I’d then create a non-IT based / non-automated process – yes, I’m talking a good old-fashioned manual check - on the listener service at an appropriate frequency (say daily) or hourly or whatever was appropriate to what was being run.
What this does is it allows you to automate the listening and notification of failures in a structured way for your services at scale – through your listener service, and then just have a single point where manual checks are required. This means you’ve automated any number of check-in’s on your IT processes and converted these into a single check on the listener service. This is what scalability is all about – it’s not about eliminating the manual check altogether, it's about changing your problem from one where you have to have manual checks for your processes on a 1:1 basis to one where you have 1 manual check for any number of processes and that number can grow to almost any number you like with very little additional investment. The investment becomes proportionally smaller the more processes you add to this. Ultimately, this is the equation that drives scalability – invest once and reap the rewards, over and over again at scale and in this case, an investment in some old-fashioned manual checking I think pays dividends.

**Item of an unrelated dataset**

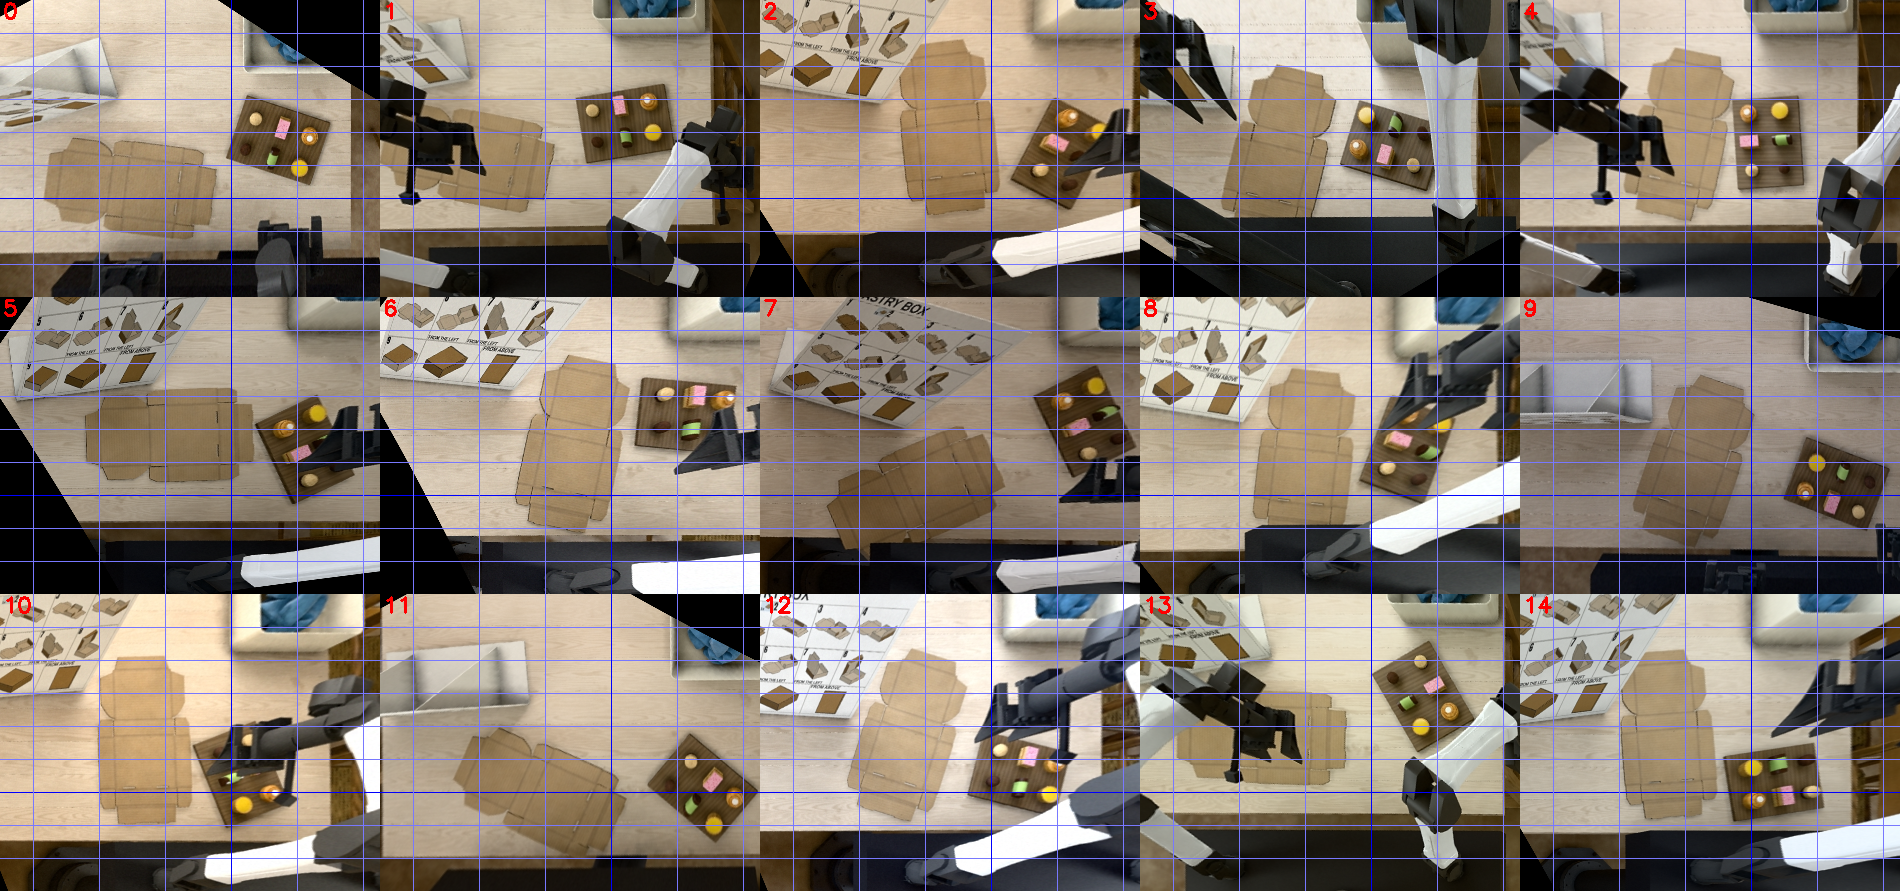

There are improvements that can be made to this model such as adding a ‘heartbeat’ to servers and services so that they report that they are up and running on a regular basis but in my view and experience, these are secondary to the core principles described above and work along side them.
In summary, my advice is to only report failures to the people who need to take action.
Do this from a centralised and independent monitoring and notification engine.
Have a comparatively small team of people looking after it this centralised service.
It is my belief that this set-up delivers the confidence to end users to react - and not react - with confidence while doing so in a scalable way.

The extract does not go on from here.